Live-Blogging the Budget Speech: The America Obama Believes In

“A 70% cut to clean energy. A 25% cut in education. A 30% cut in transportation. Cuts in college Pell Grants that will grow to more than $1,000 per year. That’s what [Republicans are] proposing. These aren’t the kind of cuts you make when you’re trying to get rid of some waste or find extra savings in the budget. These aren’t the kind of cuts that Republicans and Democrats on the Fiscal Commission proposed. These are the kind of cuts that tell us we can’t afford the America we believe in.”

Exactly so. The America that President Obama believes in solves all human problems by government spending.

Live-Blogging the Budget Speech: Spending on Tax Cuts?

President Obama just accused Paul Ryan of “spending a billion dollars on tax cuts.” Leaving aside the fact that Ryan attempted to do what the president began his speech demanding that Americans do: make the hard choices.

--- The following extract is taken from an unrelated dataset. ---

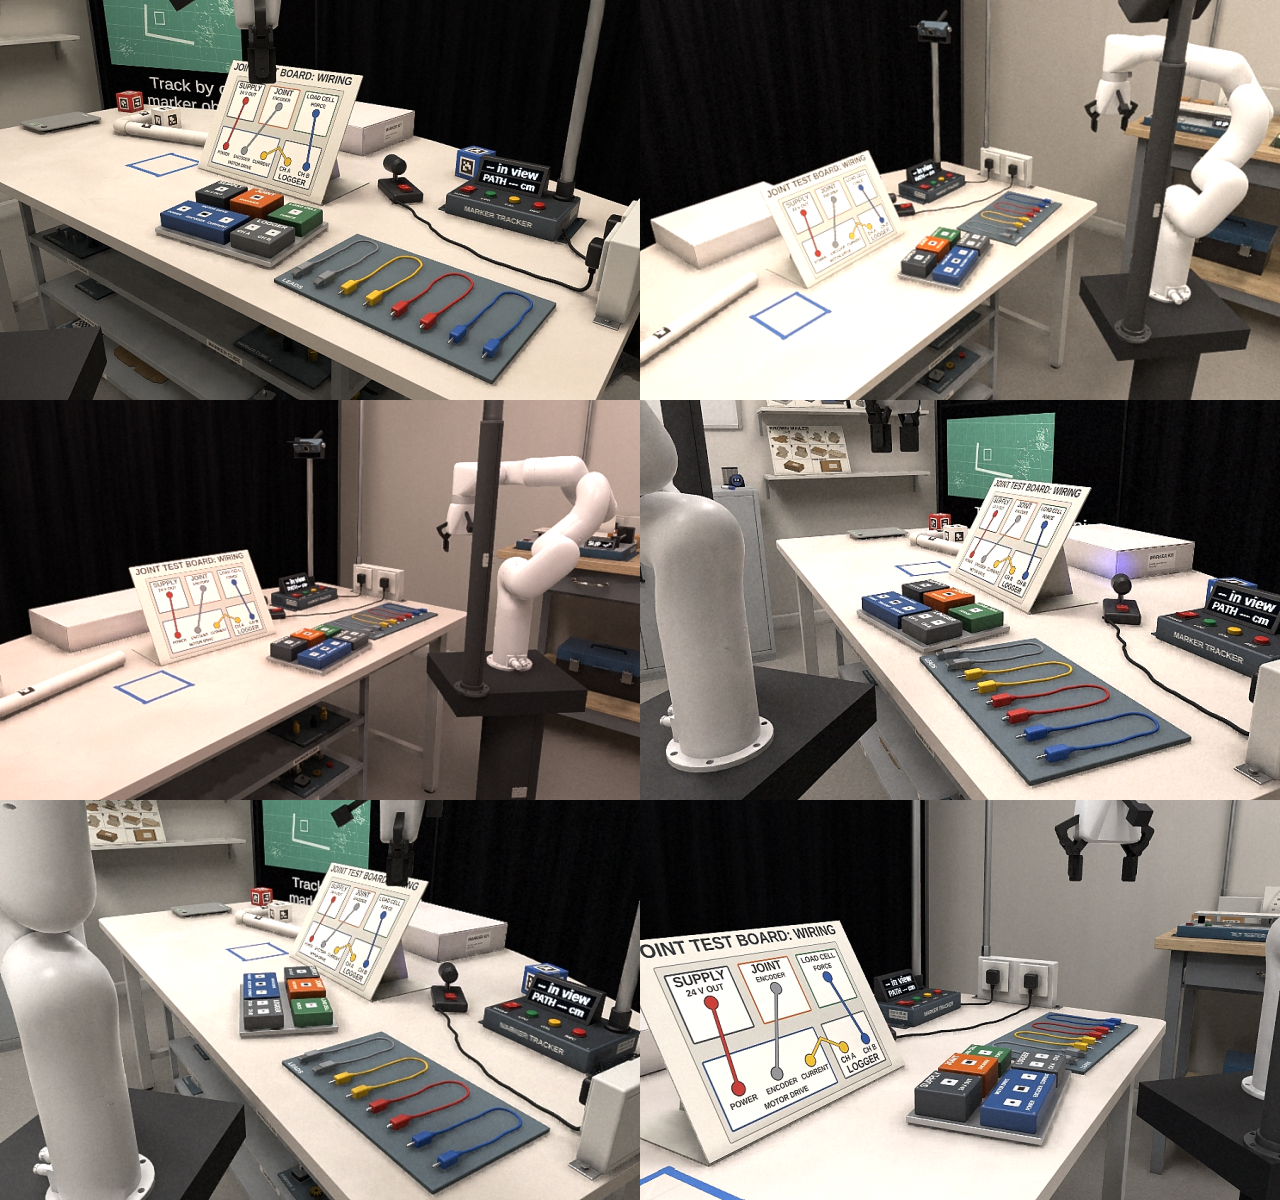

But taking less of the people’s money is not spending. This line reflects again the president’s belief that the money in our pockets, whether we are rich or poor, belongs to the government, and not to us.

Live-Blogging the Budget Speech: The Inevitable Straw Man

“Politicians are often eager to feed the impression that solving the problem is just a matter of eliminating waste and abuse—you’ll hear that phrase a lot,” says Obama. “The implication is that tackling the deficit issue won’t require tough choices. Or politicians will suggest that we can somehow close our entire deficit by eliminating things like foreign aid, even though foreign aid makes up about 1% of our entire budget.”

Really? Which politicians were actually arguing this? This is Obama trying to play the “reasonable” fiscal hawk, by attacking arguments that nobody serious would actually make.